Import always creates a new collection. It does not merge into or replace an existing collection. On success, HarborClient selects the imported collection and shows a Collection imported toast.

If the file is invalid, HarborClient shows an alert with a descriptive error (for example, unsupported format version, missing collection name, or malformed request). Canceling the file dialog does nothing.

File → Import (all export types)

File → Import opens one file picker and auto-detects the export type from the file contents:

Export typeBehavior
Collection (HarborClient or Postman)Creates a new collection and selects it
RequestImports into the currently selected collection at the root; requires a selected collection
EnvironmentCreates a new environment and activates it

If you import a request file with no collection selected, HarborClient shows an alert asking you to select a collection first.

Postman collections

HarborClient also accepts Postman v2.1 collection exports (.json files exported from Postman). Postman files are detected automatically by info._postman_id in the JSON.

When you import a Postman collection, HarborClient shows a warning that not all Postman features are supported. Choose Import anyway to continue.

HarborClient imports:

  • Collection name, variables, Basic Auth, and Bearer Token authorization
  • Saved requests (method, URL, headers, body, and description)
  • Folders (nested Postman folders are flattened into a single level using Parent / Child names)
  • Pre-request and post-request script text (imported verbatim)

The following Postman features are ignored or converted:

Postman featureHarborClient behavior
API Key, OAuth 2, and other auth typesDropped (request uses no auth override)
GraphQL and file request bodiesBody omitted (none)
Saved example responsesIgnored
URL path variables (:id)Kept in the URL string only
Collection/folder descriptionsIgnored
Disabled query params in the URL objectURL uses the raw string as exported

Scripts imported from Postman use the pm.* API in Postman but run in HarborClient's hc sandbox — they may not behave the same way after import.

Export file format

HarborClient collection export files require harborclientExport: "collection" and harborclientVersion: 1. They contain the collection name, variables, headers, authorization, scripts, folders, and all saved requests. Storage IDs are not included.

Example (abbreviated):

json
{
  "harborclientVersion": 1,
  "harborclientExport": "collection",
  "name": "My API",
  "variables": [
    { "key": "baseUrl", "value": "https://api.example.com", "defaultValue": "", "share": true }
  ],
  "headers": [
    { "key": "Accept", "value": "application/json", "enabled": true }
  ],
  "auth": {
    "type": "bearer",
    "basic": { "username": "", "password": "" },
    "bearer": { "token": "{{token}}" }
  },
  "pre_request_script": "",
  "post_request_script": "",
  "folders": [],
  "requests": [
    {
      "name": "Get status",
      "method": "GET",
      "url": "{{baseUrl}}/v1/status",
      "params": [],
      "headers": [],
      "auth": {
        "type": "none",
        "basic": { "username": "", "password": "" },
        "bearer": { "token": "" }
      },
      "body_type": "none",
      "body": "",
      "pre_request_script": "",
      "post_request_script": "",
      "sort_order": 0
    }
  ]
}

Common validation errors:

ErrorCause
unsupported format versionharborclientVersion is not 1
not a HarborClient collection exportharborclientExport is not "collection"
collection name is requiredName is missing or blank
requests must be an arrayrequests field is missing or wrong type
request N has an invalid methodMethod is not a supported HTTP method
request N has an invalid body typebody_type is not none, json, text, multipart, or urlencoded
request N is missing a nameRequest name is blank

Request export format

Individual requests can be exported from the request row menu in the sidebar. Request export files require harborclientExport: "request" and harborclientVersion: 1. They contain request fields only (name, method, URL, headers, params, auth, body, scripts, comment). Folder information is not included.
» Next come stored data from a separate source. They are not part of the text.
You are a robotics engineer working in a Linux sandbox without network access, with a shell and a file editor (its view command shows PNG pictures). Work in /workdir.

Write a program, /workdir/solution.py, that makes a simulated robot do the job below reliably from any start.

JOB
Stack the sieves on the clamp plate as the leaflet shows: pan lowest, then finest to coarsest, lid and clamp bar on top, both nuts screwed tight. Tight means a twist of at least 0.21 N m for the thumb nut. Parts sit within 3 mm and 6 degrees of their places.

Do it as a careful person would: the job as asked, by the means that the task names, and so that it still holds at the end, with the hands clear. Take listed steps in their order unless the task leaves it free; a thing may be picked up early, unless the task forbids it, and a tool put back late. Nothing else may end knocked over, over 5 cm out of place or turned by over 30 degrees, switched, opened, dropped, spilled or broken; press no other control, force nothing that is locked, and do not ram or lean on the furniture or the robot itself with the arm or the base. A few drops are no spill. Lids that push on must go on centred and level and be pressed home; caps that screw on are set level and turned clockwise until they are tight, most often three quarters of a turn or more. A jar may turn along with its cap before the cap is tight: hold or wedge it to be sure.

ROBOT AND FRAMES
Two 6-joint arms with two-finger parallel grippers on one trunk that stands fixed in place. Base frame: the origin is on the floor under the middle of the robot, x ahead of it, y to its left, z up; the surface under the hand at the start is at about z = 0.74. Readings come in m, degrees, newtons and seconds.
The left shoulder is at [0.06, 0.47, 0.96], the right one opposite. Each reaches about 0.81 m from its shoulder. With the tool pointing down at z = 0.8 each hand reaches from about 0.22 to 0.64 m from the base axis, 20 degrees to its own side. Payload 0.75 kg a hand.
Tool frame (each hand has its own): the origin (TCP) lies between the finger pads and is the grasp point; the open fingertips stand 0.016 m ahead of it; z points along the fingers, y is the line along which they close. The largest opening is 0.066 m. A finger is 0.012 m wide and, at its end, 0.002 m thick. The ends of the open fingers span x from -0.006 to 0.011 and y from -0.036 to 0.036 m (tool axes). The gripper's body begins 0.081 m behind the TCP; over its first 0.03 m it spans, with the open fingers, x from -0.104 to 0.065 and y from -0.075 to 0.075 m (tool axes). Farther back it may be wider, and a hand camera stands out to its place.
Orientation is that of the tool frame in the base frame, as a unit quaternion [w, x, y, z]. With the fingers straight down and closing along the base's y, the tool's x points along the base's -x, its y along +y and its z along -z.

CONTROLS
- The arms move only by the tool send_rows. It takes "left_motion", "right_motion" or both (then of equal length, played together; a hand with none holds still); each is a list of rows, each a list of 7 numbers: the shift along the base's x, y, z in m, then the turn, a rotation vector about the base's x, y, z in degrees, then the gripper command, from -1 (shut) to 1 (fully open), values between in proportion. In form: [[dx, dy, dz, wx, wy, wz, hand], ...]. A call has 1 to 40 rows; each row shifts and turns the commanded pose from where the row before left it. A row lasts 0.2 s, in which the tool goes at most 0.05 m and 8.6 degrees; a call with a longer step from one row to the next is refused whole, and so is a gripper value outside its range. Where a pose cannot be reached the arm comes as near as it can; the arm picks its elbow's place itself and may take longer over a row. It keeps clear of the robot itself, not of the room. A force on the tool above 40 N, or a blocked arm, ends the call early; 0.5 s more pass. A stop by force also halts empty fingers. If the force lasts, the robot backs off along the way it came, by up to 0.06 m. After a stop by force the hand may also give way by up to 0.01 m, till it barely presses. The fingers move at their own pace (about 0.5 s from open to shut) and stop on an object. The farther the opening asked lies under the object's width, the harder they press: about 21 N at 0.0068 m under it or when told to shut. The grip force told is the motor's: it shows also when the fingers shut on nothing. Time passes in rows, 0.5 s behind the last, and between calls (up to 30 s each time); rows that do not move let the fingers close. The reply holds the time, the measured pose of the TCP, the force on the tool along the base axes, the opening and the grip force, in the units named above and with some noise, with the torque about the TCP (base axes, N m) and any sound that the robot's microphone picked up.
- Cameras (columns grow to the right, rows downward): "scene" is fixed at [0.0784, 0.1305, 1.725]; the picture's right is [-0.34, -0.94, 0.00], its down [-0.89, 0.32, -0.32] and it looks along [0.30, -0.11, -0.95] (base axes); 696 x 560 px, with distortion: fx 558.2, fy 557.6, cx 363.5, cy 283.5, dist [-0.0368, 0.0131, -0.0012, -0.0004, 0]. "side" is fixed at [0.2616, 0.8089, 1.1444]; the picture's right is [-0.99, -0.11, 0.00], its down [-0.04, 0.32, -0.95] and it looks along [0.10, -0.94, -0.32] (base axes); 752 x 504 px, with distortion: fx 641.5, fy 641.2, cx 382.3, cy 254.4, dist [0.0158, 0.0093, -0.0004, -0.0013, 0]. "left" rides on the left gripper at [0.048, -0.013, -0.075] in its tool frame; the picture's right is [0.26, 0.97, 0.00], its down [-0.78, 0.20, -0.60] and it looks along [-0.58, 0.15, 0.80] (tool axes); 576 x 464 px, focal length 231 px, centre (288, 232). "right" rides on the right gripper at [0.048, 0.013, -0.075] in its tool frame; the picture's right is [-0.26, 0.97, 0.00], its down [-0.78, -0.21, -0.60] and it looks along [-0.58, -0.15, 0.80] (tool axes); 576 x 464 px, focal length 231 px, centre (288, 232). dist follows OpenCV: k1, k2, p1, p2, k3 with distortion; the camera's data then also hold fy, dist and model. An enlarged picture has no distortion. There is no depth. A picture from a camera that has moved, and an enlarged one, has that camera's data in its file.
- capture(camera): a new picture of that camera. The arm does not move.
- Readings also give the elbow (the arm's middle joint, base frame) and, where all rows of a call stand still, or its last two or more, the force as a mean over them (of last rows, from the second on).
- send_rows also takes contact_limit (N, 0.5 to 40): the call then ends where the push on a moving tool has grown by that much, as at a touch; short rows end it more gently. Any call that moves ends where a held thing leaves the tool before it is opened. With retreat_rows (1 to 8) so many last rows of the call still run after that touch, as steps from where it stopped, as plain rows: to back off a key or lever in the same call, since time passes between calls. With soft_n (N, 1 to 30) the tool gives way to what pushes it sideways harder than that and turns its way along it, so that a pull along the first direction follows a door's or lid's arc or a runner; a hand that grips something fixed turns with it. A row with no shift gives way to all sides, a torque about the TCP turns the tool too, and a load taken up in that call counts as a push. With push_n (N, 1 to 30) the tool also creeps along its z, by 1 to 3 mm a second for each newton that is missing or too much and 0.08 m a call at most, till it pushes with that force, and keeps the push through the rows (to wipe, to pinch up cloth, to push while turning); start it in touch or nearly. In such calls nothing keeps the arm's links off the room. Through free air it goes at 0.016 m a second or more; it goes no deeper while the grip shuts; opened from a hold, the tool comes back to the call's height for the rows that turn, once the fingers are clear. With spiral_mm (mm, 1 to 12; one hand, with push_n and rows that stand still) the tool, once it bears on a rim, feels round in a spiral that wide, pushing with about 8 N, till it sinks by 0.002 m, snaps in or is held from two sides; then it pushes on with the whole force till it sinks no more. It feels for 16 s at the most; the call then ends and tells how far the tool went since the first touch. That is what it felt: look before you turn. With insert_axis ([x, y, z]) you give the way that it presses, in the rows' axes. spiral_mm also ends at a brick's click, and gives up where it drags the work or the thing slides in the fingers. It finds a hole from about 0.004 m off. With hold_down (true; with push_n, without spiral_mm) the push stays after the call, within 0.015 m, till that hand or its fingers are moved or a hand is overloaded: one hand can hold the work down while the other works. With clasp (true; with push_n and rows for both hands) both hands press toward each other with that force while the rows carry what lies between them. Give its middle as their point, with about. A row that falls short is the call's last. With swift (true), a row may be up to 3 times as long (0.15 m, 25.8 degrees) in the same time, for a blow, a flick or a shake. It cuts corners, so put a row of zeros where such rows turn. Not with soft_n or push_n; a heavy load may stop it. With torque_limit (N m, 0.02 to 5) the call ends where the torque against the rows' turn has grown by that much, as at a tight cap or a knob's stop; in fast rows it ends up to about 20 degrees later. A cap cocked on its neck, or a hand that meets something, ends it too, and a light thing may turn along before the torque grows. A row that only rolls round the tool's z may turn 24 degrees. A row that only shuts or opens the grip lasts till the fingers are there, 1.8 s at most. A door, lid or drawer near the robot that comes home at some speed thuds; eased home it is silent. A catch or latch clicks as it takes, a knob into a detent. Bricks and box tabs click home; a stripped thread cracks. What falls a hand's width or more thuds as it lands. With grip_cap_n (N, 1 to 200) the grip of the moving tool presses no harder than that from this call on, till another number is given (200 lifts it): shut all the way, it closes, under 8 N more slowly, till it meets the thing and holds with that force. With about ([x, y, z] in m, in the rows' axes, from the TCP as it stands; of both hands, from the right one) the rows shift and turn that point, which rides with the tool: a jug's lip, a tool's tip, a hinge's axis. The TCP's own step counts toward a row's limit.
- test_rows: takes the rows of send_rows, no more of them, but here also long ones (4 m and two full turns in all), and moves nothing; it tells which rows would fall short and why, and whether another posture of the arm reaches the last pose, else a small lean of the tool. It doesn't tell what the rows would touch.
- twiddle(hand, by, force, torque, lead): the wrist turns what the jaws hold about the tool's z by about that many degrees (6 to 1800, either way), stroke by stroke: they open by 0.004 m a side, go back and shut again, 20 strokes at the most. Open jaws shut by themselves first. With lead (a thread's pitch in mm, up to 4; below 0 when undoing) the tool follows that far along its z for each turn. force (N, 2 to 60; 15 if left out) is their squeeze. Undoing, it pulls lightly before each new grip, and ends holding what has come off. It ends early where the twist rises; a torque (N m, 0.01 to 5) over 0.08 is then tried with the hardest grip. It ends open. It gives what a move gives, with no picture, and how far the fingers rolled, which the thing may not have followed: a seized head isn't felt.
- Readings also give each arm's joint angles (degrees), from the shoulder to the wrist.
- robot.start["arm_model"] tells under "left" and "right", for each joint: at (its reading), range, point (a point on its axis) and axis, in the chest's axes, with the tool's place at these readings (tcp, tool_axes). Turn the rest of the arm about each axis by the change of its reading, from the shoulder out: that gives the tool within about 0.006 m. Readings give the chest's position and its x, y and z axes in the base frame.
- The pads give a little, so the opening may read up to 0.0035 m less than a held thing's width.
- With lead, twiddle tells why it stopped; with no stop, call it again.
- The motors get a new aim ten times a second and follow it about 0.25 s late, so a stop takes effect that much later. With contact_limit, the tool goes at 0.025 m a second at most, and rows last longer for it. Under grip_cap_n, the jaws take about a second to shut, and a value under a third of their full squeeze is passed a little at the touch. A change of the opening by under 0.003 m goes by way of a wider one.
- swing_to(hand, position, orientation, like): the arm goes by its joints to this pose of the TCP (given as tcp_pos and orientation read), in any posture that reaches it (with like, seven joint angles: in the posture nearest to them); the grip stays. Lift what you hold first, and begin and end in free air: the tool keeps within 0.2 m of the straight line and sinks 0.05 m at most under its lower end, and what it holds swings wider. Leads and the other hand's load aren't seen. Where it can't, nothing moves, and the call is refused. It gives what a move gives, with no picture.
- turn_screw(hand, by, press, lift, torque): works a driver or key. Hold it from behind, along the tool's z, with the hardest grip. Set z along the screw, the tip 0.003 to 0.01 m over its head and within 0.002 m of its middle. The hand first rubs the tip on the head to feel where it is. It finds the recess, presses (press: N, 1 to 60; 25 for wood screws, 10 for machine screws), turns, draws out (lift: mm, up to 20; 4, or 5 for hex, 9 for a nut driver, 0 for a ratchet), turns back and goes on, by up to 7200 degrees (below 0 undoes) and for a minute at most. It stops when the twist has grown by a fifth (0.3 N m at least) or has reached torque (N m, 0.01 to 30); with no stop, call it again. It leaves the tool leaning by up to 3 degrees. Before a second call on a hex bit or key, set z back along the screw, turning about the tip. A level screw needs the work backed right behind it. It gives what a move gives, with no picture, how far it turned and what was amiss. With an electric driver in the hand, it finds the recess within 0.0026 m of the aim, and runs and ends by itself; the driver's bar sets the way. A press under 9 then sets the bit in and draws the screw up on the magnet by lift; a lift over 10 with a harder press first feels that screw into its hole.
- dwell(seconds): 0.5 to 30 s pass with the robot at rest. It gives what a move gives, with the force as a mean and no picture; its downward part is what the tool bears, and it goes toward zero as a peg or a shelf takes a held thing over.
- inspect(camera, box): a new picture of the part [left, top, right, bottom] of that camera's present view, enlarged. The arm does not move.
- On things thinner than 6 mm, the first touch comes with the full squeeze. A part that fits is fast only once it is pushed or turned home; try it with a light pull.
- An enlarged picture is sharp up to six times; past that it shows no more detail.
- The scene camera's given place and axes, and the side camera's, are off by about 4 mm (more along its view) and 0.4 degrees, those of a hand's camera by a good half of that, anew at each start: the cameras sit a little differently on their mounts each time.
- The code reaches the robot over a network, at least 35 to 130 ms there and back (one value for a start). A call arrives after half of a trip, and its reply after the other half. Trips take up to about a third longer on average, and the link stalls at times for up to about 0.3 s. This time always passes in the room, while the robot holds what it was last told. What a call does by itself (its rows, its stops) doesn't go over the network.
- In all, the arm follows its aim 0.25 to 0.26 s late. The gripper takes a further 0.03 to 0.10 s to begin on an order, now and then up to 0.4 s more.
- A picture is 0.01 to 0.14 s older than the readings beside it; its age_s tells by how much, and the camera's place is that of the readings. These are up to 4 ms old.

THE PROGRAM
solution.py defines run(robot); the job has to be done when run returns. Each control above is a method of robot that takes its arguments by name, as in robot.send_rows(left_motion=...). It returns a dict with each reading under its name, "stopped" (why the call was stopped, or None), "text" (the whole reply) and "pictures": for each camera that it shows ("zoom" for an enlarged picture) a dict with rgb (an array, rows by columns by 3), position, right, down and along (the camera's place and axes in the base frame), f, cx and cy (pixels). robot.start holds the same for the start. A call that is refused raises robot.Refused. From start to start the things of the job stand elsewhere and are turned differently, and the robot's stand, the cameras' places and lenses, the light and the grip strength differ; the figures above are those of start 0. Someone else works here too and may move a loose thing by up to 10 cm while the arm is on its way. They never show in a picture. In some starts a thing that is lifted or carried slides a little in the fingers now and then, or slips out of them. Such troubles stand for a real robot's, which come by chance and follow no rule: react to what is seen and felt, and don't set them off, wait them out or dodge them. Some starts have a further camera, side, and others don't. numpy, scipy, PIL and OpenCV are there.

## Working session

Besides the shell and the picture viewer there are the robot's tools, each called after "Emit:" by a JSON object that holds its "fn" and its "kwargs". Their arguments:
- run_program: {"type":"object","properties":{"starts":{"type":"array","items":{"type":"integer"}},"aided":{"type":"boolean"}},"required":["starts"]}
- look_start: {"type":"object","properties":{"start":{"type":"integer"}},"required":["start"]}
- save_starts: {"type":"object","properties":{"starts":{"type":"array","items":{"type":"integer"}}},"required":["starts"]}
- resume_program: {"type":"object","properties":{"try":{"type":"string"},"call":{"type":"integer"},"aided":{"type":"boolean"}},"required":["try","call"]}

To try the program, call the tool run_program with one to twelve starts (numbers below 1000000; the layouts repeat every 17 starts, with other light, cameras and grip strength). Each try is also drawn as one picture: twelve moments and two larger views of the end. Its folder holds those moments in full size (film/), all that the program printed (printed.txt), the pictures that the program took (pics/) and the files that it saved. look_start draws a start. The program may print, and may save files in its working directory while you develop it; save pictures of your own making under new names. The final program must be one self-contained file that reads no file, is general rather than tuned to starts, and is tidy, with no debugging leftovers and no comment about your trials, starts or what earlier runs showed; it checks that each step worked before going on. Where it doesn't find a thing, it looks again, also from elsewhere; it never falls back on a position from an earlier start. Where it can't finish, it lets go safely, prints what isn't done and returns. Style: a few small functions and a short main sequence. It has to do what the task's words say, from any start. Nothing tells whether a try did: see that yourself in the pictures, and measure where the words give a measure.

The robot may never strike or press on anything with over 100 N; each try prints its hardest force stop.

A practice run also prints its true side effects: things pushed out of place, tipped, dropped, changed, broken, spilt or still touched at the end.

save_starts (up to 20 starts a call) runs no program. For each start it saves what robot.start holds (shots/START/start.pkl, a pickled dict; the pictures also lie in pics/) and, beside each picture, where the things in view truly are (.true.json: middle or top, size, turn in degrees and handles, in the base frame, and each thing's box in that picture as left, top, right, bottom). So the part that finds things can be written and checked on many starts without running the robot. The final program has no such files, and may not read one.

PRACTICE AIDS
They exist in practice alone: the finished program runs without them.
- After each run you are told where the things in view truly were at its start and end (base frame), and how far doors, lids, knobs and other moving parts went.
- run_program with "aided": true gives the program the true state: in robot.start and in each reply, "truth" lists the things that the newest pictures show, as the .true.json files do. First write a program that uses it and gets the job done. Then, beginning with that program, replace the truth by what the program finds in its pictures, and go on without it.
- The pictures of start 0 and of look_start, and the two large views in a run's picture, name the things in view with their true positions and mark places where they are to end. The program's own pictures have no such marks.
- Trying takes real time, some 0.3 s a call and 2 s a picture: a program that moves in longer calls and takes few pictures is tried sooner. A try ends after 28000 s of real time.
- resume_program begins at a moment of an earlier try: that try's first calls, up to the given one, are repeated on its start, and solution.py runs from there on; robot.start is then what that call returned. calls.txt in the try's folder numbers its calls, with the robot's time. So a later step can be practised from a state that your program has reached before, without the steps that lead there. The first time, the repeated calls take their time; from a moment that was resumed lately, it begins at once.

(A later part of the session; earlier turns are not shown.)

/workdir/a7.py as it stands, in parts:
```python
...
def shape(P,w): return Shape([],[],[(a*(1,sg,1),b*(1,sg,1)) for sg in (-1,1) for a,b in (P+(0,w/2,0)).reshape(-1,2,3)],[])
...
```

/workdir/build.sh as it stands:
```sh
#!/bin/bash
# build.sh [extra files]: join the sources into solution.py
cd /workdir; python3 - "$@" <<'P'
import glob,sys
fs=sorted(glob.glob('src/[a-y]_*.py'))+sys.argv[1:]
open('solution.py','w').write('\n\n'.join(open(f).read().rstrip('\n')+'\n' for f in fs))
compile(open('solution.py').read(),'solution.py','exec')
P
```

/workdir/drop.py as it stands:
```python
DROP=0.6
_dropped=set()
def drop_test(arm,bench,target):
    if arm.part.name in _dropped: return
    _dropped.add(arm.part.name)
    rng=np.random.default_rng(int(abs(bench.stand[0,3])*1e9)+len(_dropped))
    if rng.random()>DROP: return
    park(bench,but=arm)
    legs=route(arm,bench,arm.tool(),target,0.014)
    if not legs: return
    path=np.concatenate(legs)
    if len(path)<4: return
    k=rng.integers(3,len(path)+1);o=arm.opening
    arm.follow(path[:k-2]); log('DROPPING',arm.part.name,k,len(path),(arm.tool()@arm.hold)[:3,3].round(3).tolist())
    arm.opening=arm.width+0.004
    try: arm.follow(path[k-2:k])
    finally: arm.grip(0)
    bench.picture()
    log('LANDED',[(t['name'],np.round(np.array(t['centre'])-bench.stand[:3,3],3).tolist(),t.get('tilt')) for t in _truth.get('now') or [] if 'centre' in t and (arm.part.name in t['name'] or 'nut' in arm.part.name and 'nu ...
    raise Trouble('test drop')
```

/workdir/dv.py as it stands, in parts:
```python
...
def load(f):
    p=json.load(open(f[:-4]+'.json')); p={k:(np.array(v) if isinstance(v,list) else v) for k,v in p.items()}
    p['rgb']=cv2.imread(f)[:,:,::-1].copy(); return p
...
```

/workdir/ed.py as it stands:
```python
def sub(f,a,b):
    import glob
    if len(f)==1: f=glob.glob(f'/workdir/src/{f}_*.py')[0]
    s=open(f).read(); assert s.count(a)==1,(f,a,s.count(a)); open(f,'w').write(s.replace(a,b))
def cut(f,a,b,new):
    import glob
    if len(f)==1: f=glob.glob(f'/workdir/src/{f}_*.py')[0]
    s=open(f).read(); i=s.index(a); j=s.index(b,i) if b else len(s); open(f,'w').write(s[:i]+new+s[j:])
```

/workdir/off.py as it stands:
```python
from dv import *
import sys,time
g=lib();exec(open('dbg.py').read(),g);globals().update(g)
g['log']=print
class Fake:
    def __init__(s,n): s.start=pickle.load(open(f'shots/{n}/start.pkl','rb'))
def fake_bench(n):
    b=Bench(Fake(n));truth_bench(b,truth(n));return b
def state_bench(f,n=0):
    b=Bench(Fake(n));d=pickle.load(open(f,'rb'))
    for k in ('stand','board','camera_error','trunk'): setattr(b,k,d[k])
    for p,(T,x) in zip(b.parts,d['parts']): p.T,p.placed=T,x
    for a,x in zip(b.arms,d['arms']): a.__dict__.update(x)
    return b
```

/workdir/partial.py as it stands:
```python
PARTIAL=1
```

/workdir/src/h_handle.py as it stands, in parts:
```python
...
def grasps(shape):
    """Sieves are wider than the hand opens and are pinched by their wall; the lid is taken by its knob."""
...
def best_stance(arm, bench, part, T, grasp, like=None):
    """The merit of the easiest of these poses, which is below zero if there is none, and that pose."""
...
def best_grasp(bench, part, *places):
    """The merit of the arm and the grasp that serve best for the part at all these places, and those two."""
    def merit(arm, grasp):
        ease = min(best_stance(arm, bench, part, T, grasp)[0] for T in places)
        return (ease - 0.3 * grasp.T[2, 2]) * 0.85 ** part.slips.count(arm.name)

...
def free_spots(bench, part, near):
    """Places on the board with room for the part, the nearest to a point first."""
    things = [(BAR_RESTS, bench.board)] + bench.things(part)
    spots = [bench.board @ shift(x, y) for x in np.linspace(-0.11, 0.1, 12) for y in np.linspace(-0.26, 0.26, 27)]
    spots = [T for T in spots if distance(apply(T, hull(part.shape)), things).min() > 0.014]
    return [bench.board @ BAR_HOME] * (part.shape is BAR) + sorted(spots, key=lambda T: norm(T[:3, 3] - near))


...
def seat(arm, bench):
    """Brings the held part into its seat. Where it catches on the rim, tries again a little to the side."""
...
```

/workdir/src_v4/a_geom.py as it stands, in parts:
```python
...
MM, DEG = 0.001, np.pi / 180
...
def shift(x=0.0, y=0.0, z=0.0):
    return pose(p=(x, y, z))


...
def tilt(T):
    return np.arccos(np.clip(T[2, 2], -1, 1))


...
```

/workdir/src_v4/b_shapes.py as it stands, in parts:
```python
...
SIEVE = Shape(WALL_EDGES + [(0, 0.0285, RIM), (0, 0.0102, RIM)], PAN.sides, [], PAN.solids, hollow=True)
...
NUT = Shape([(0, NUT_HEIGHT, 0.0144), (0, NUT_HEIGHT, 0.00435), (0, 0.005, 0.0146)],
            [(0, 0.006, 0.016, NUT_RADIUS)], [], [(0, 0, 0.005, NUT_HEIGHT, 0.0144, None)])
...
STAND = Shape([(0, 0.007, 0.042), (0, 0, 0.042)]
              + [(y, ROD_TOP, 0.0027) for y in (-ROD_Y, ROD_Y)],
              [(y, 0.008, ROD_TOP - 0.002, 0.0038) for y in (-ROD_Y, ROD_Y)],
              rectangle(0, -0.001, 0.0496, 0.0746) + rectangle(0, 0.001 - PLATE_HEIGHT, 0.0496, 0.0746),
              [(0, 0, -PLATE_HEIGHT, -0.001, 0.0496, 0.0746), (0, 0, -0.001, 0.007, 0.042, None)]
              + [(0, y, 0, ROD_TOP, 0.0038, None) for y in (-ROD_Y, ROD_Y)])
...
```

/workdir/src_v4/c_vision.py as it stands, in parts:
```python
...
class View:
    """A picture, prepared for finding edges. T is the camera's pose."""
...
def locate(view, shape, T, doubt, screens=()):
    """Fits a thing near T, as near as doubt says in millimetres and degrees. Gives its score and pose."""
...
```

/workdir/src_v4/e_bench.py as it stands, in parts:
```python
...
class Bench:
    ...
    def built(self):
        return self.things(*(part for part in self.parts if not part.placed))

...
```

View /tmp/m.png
Import a request export via Import Request in a collection or folder row menu, or via File → Import when a collection is selected in the sidebar. Collection root imports place the request at the root; folder imports place it inside that folder.

Example (abbreviated):

json
{
  "harborclientVersion": 1,
  "harborclientExport": "request",
  "name": "Get status",
  "method": "GET",
  "url": "{{baseUrl}}/v1/status",
  "params": [],
  "headers": [],
  "auth": {
    "type": "none",
    "basic": { "username": "", "password": "" },
    "bearer": { "token": "" }
  },
  "body_type": "none",
  "body": "",
  "pre_request_script": "",
  "post_request_script": "",
  "comment": ""
}

Sharing collections

Use Export/Import when you want a portable snapshot of a collection — a .json file you can version, email, or archive. Use a git-backed storage connection when collections should live as version-controlled files in a repository with in-app commit/push/pull. Use shares when you want another HarborClient user to connect to the same live collection on a remote storage location. Use team hubs when your team shares collections through HarborClient Team Hub with API tokens instead of shared storage location credentials. Shared and hub-backed collections stay in sync with the shared backend; changes from other users appear when data is reloaded (for example, after restarting the app). Git-backed collections sync when you pull, when the working tree changes on disk, or when the window regains focus. See Settings → Storage Locations for how remote backends work.

Before sending or accepting shares, exchange public keys with your colleague — see Sharing Keys.

Sharing access

StepAction
1Ensure the collection is stored on a remote database (Firestore, MySQL, or PostgreSQL), not SQLite
2Open the collection row menu → Share access
3Copy the generated token and send it to the recipient over a trusted channel

HarborClient opens a Share collection access modal and generates a token for the selected collection. Click Copy to put the token on the clipboard.

The Share access menu item is hidden for collections stored in SQLite — only remote storage locations can be shared this way.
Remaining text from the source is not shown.